Judge blocks Trump administration from revoking protected status for thousands of Venezuelans

A federal judge has stopped the Trump administration from canceling a program that protects about 5,000 Venezuelans from being deported. These individuals were allowed to stay in the U.S. under a policy called Temporary Protected Status (TPS), which lets people from certain countries live and work in the U.S. if their home countries are unsafe.
Earlier this year, former Homeland Security Secretary Alejandro Mayorkas, under the Biden administration, extended this protection for Venezuelans until October 2026. But in February, after the new Trump administration began, current Homeland Security Secretary Kristi Noem tried to end that extension.

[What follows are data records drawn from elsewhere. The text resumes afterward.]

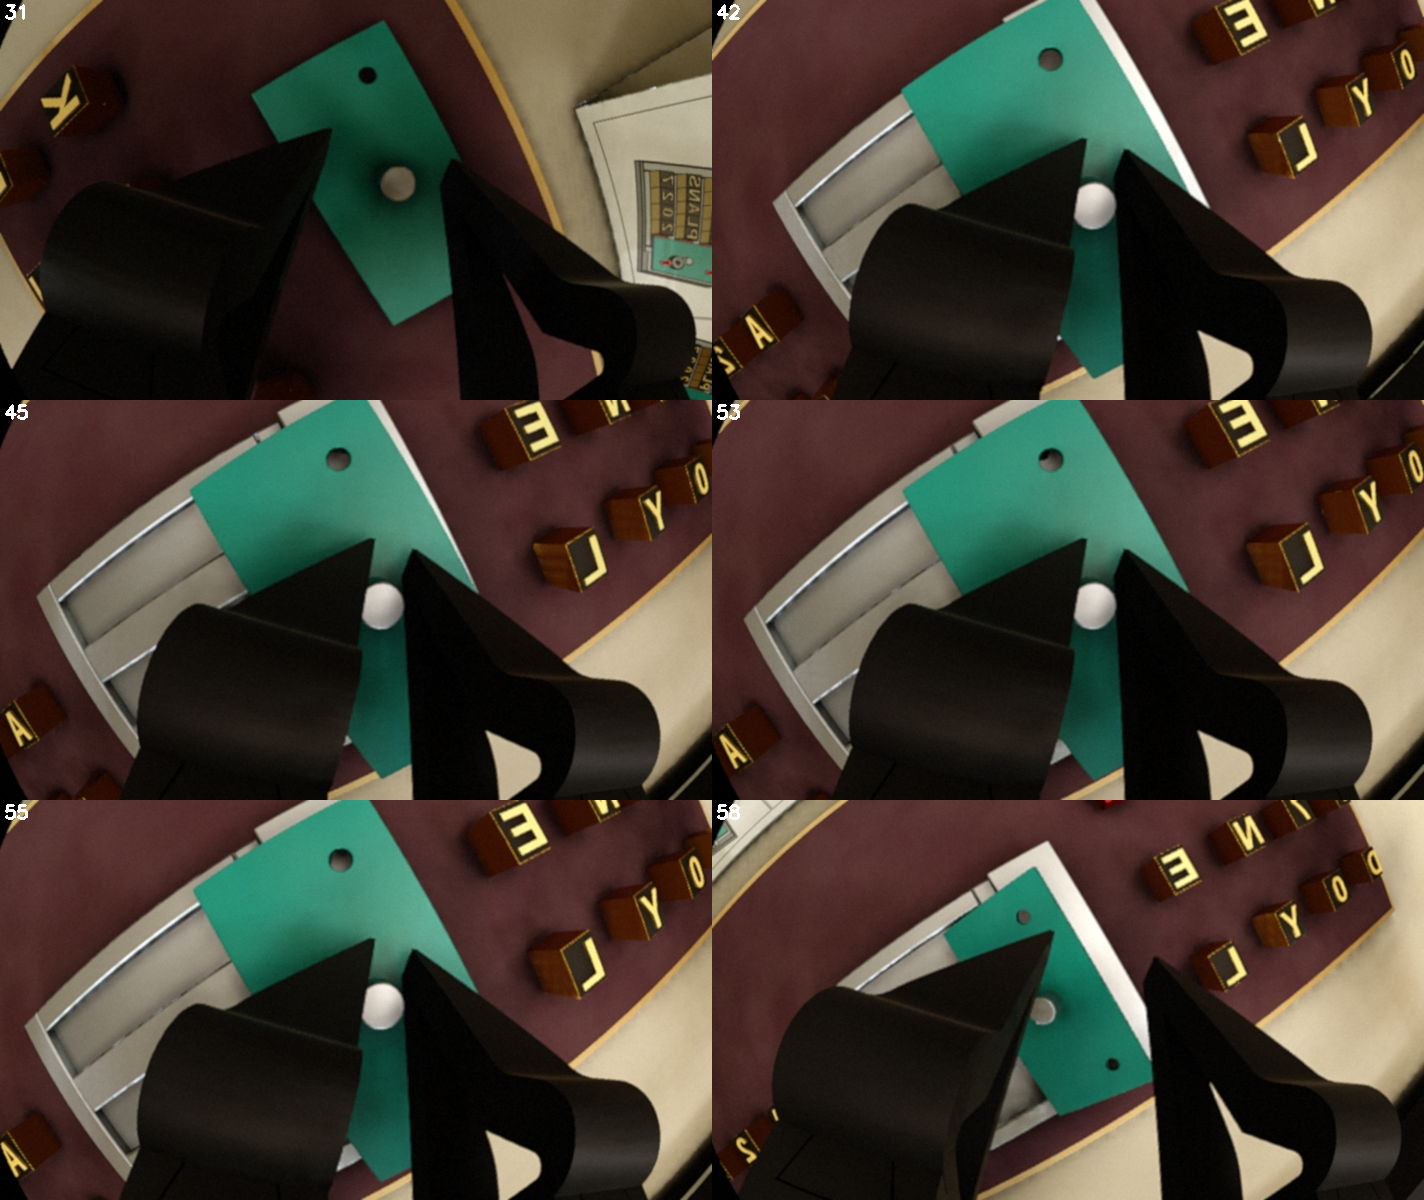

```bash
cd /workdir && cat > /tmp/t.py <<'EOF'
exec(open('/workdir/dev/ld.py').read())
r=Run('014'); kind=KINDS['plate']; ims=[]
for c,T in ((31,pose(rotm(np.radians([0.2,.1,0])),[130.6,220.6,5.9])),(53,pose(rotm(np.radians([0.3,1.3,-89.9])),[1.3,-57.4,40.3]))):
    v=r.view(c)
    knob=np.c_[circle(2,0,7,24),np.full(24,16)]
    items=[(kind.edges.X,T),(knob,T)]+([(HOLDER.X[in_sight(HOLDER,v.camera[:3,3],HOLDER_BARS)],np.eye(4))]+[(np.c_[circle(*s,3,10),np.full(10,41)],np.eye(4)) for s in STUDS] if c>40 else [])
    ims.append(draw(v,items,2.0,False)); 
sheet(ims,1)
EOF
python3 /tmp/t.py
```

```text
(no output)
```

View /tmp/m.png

Judge Edward E. Chen, based in San Francisco, ruled that Venezuelans who got official paperwork showing their protection lasts through October 2026 must be allowed to keep that status for now. That means they can’t be deported while the legal battle is ongoing.
The National TPS Alliance and several Venezuelan TPS holders had sued the Department of Homeland Security after Noem’s decision. They said the move was racially biased and didn’t follow proper legal procedures. They pointed to Mayorkas’ earlier decision to extend the protections as evidence that Noem’s reversal was unfair.
This is all part of a larger court fight that could impact around 350,000 Venezuelans who were given TPS in 2023.
Even though the judge ruled in favor of some Venezuelans keeping their protection, the Trump administration recently asked the Supreme Court to let them move forward with ending TPS. The Supreme Court responded with a short order that technically gives the administration the green light to revoke the protections — but the fight isn’t over yet.
The Trump administration has been focused on speeding up deportations and has already removed tens of thousands of undocumented immigrants. Some of those actions have also been questioned in court, like the case of a man from Maryland who was wrongly deported to El Salvador by mistake.
This ongoing legal struggle shows the tension between immigration policies from different administrations and how court decisions are shaping what happens next for many immigrant families.